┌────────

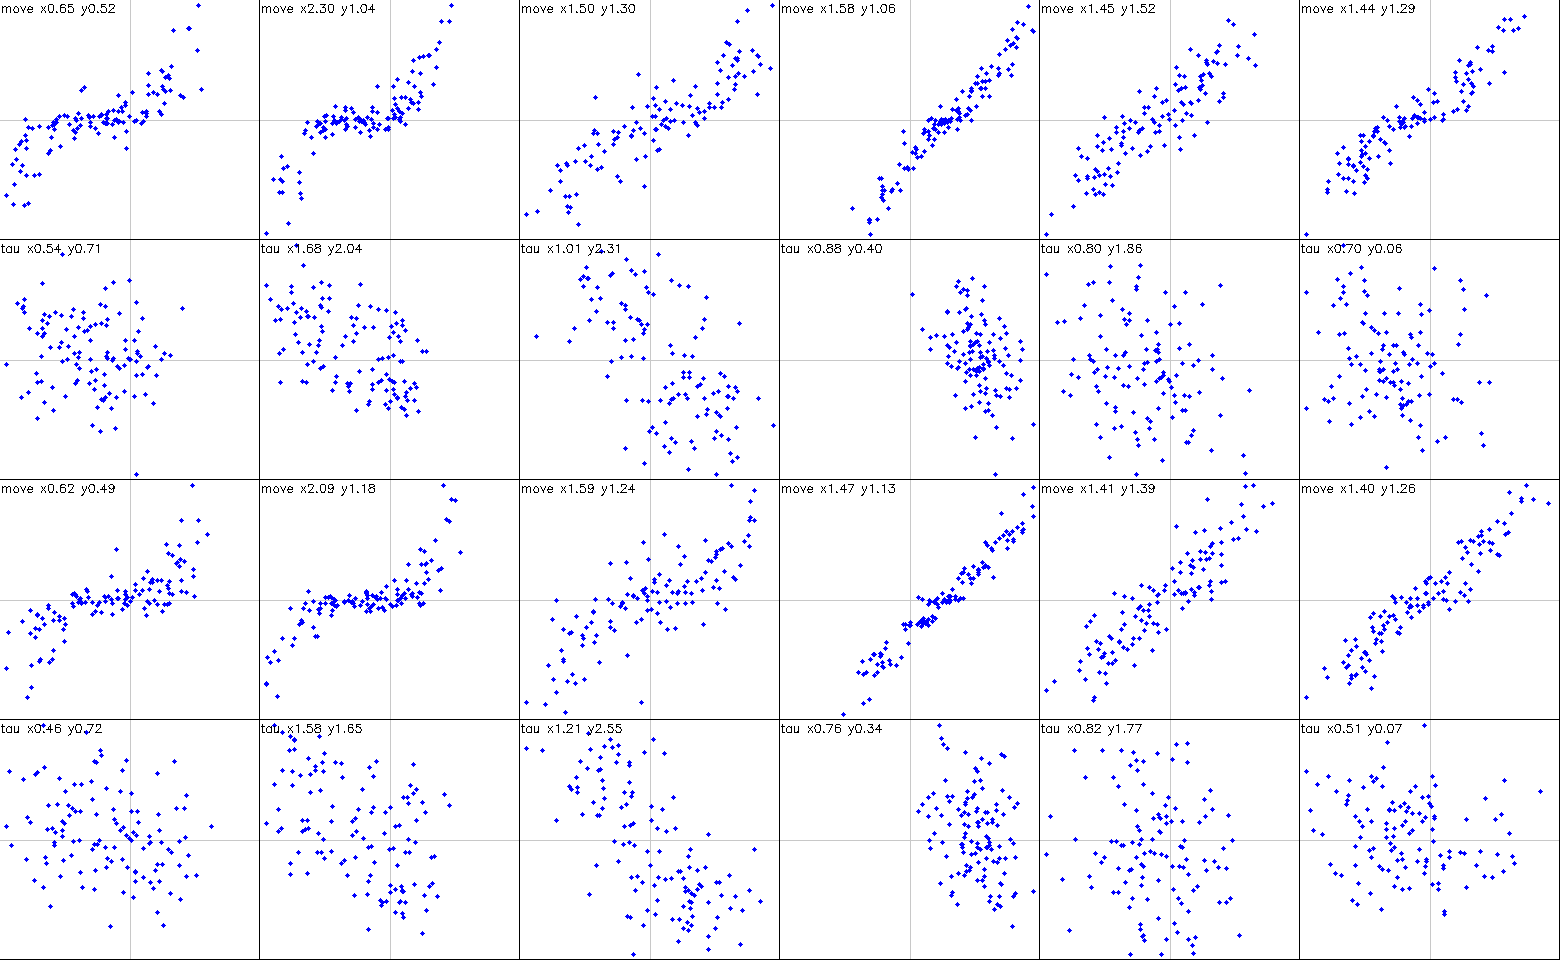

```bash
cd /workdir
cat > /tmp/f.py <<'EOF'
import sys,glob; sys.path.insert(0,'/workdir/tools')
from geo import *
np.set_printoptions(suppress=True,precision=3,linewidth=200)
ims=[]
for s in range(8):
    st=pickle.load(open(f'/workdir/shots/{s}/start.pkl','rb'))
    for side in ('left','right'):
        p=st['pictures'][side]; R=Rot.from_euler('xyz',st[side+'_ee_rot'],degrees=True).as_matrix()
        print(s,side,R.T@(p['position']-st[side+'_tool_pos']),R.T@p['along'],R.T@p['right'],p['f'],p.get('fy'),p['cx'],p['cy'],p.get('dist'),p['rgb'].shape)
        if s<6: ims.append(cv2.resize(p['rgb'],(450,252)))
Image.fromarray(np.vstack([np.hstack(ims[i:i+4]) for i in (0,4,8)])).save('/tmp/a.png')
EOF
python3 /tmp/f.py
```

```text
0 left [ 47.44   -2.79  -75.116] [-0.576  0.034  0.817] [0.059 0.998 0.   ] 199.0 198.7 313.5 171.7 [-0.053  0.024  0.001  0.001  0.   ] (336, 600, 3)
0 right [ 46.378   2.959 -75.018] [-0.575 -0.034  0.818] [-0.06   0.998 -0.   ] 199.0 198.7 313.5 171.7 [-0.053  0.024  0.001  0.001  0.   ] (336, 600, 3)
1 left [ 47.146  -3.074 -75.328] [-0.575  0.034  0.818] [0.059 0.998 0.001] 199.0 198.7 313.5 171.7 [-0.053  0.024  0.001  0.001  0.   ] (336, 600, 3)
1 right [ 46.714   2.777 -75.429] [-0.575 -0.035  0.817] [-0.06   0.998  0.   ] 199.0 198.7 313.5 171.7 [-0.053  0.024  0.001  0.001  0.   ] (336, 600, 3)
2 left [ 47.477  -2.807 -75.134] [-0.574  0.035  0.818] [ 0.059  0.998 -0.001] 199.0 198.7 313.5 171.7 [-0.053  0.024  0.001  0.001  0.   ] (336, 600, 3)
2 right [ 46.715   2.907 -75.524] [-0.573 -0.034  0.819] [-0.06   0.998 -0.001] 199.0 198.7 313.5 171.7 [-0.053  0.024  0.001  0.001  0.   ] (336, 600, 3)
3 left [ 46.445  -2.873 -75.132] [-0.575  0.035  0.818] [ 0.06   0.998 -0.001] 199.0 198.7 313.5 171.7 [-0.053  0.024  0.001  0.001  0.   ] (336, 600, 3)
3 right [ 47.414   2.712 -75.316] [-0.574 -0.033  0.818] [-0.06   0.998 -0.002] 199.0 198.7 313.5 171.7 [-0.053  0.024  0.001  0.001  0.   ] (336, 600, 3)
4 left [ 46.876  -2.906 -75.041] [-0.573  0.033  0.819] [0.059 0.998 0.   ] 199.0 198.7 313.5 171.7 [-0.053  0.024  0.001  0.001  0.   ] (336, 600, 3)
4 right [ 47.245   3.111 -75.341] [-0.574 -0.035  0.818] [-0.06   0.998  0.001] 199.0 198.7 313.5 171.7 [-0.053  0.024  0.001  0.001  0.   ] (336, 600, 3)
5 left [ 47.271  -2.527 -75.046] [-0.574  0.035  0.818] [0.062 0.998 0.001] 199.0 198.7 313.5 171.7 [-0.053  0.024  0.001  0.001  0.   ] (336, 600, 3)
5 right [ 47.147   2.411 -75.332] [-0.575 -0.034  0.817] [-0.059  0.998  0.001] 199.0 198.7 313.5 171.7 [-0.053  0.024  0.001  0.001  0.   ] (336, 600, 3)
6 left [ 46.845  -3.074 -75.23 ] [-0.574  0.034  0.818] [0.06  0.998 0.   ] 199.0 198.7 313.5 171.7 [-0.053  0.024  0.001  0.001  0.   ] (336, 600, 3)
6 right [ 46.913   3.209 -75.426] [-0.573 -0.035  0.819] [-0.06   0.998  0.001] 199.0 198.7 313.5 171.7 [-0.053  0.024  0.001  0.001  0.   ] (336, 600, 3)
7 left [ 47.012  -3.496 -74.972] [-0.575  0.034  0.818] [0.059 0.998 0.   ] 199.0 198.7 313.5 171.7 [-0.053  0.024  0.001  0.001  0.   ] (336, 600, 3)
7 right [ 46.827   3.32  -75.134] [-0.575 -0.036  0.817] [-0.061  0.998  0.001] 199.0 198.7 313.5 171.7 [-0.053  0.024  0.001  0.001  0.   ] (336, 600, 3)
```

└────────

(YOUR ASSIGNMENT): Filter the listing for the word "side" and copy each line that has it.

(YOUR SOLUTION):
    for side in ('left','right'):
        p=st['pictures'][side]; R=Rot.from_euler('xyz',st[side+'_ee_rot'],degrees=True).as_matrix()
        print(s,side,R.T@(p['position']-st[side+'_tool_pos']),R.T@p['along'],R.T@p['right'],p['f'],p.get('fy'),p['cx'],p['cy'],p.get('dist'),p['rgb'].shape)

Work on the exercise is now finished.